After an impromptu sleepover, we took G and a friend to Schlitterbahn. Between a lack of sleep, sheer distance, the energy of youth, thunderstorms, exuberantly potent displays of reliability, wrecks on the other side of the highway, stoplights under repair, road construction, long family conversations, t-mobile incompetence, and toll-road cronyism, it has been a very long, long day.
Important things I have learned today:
- G understands that “No.” means “No.” Even with us. Last night we were looking at the web site, she saw one ride we had dome before, and she said, “I don’t want to do that one anymore.” (It does shove water up your nose!) Today, she said “yes” but then changed her mind. After I had already gone down it. With her glasses in one pocket, and our cash in another, so I had no hands free to protect myself from the onslaught. I waited for the folks after me to make a loop around the “lazy river”, then went looking for them. Found them just as they were reaching the bridge. I wasn’t even mad. I’m glad she stands up for herself, even with us. I want her to be a strong woman when she grows up, so I’m glad to reinforce that “no” means “no!”

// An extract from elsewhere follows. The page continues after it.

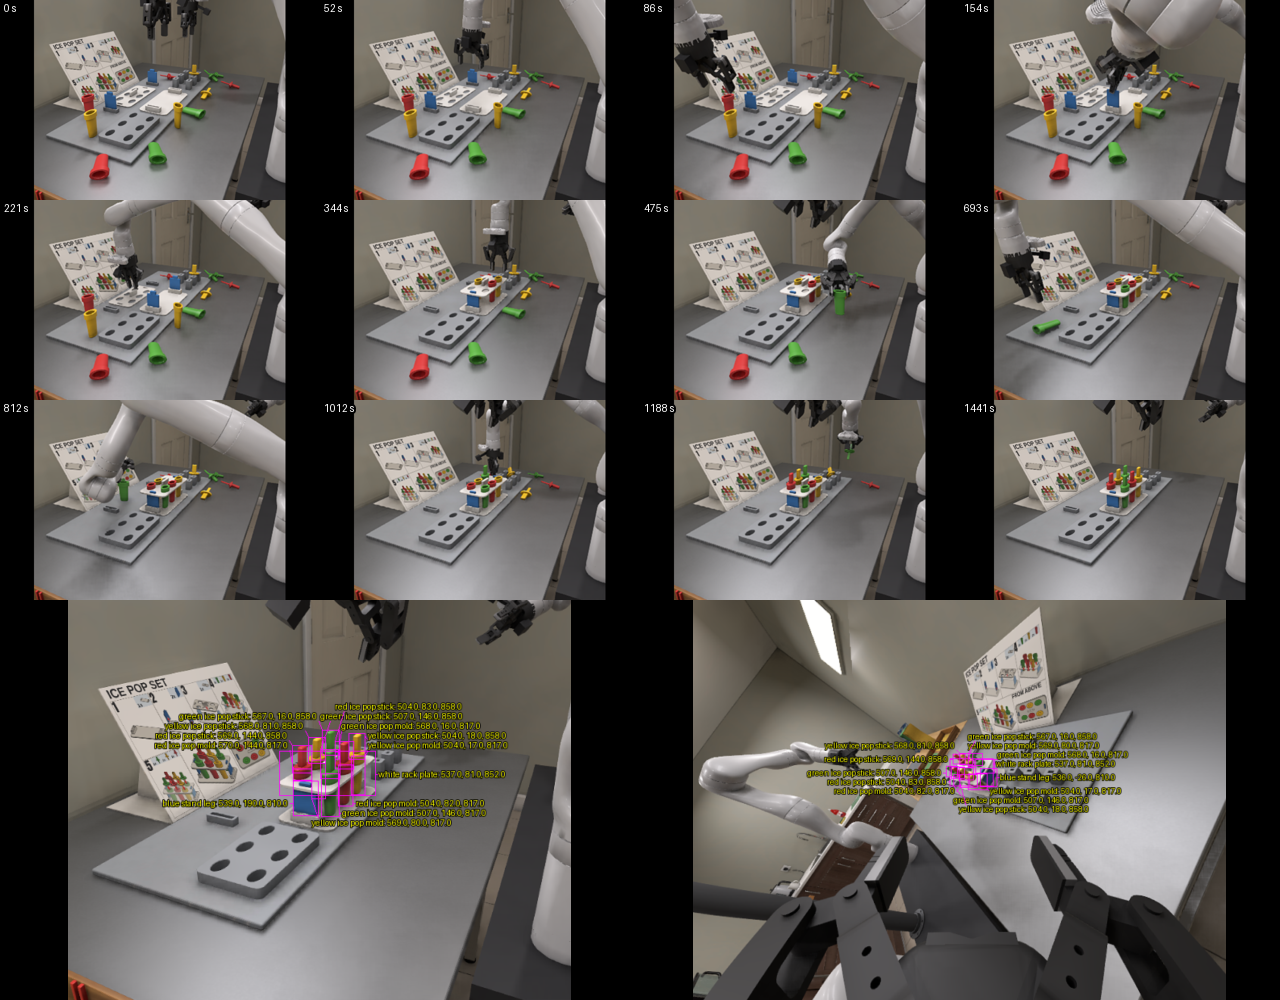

- There is one very strong indicator that I am aging out of amusement/water parks. I have no tattoos, and plan on none until I can marry in the state I live in. We’ll do wedding ring tattoos, just to prove to you breeders that you all are, in fact, dilettantes compared to us. (But don’t get me wrong — I still support straight marriage!)
- No amount of consoling can relieve G from the sound of nearby thunder. Even when surrounded by incredibly tall, incredibly grounded metal poles.
- Without time for analysis, I cannot distinguish between “The Illusionist” and “The Prestige”. I know that one has Bowie as Tesla, and one has a Phillip Glass score, but which is which? Beats me, and I’m watching one of them now. I cannot name it.
- There is only one person on the planet worse than estimating time than Cy, and that person is me.
- My daughter is a rule-follower (I knew that before.) Even through teenage-like rebellion and seemingly-endless negotiation, she chooses what is proper. We try to reward this behavior. She knows how to exploit this rewarding. This is the essence of “standoff”, and leads to very tedious discussions in the end. Factual arguments can sway her well, and she knows this pleases me, and leads to greater rewards down the road.
- I’m in trouble, as a parent. G knows me too well.